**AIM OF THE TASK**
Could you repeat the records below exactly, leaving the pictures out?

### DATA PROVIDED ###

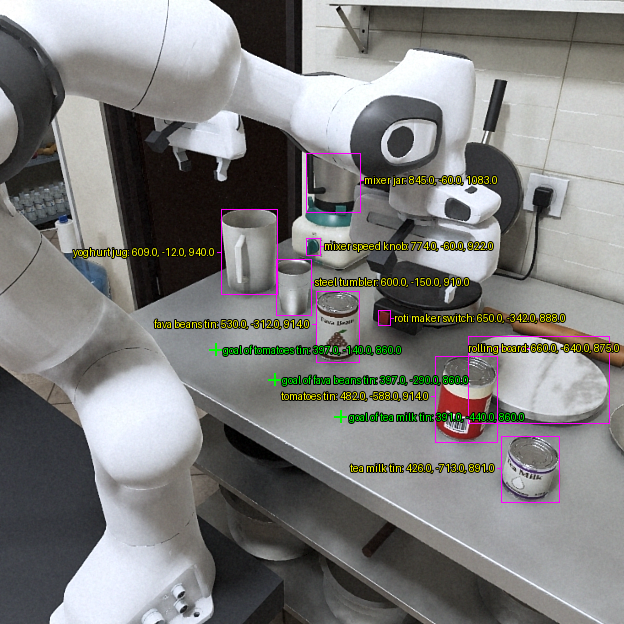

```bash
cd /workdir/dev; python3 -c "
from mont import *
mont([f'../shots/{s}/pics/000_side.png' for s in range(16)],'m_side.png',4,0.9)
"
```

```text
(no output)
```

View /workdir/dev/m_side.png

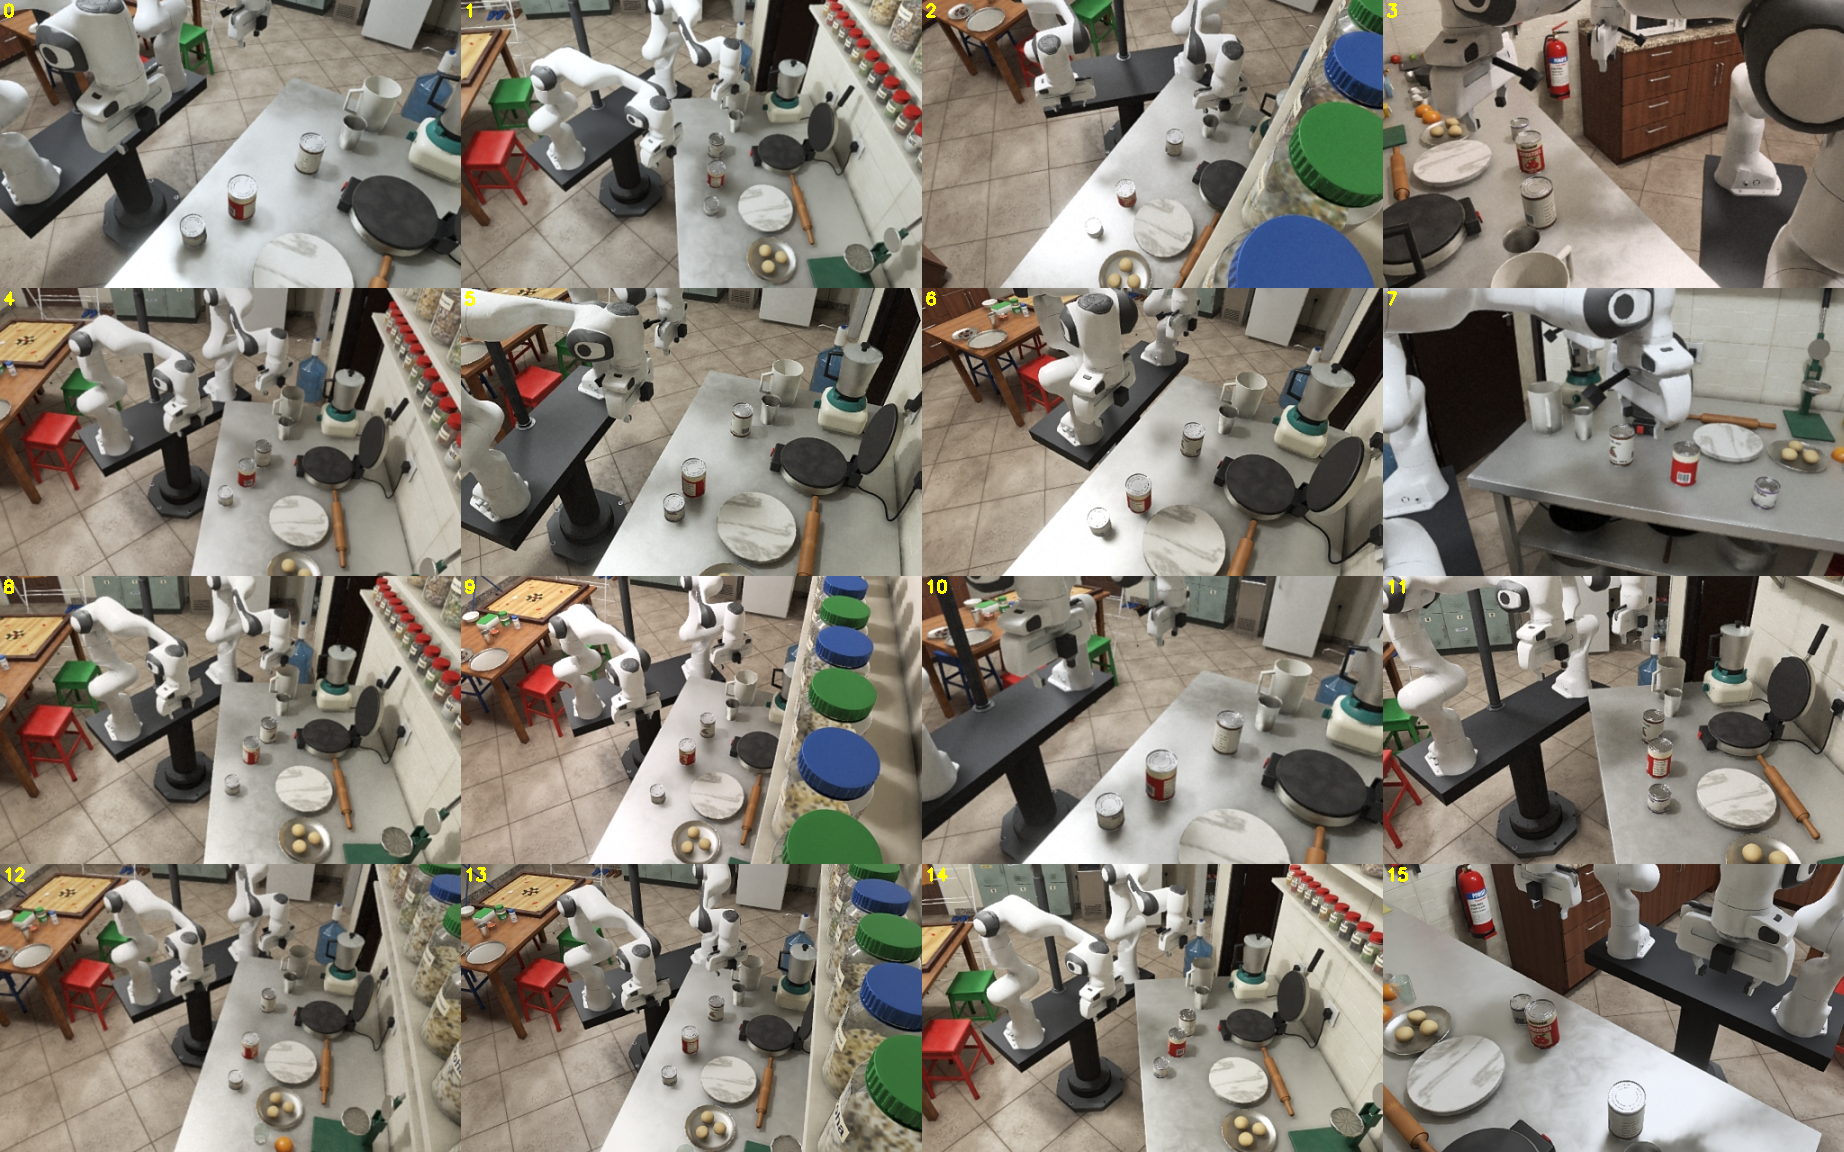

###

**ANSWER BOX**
```bash
cd /workdir/dev; python3 -c "
from mont import *
mont([f'../shots/{s}/pics/000_side.png' for s in range(16)],'m_side.png',4,0.9)
"
```

```text
(no output)
```

View /workdir/dev/m_side.png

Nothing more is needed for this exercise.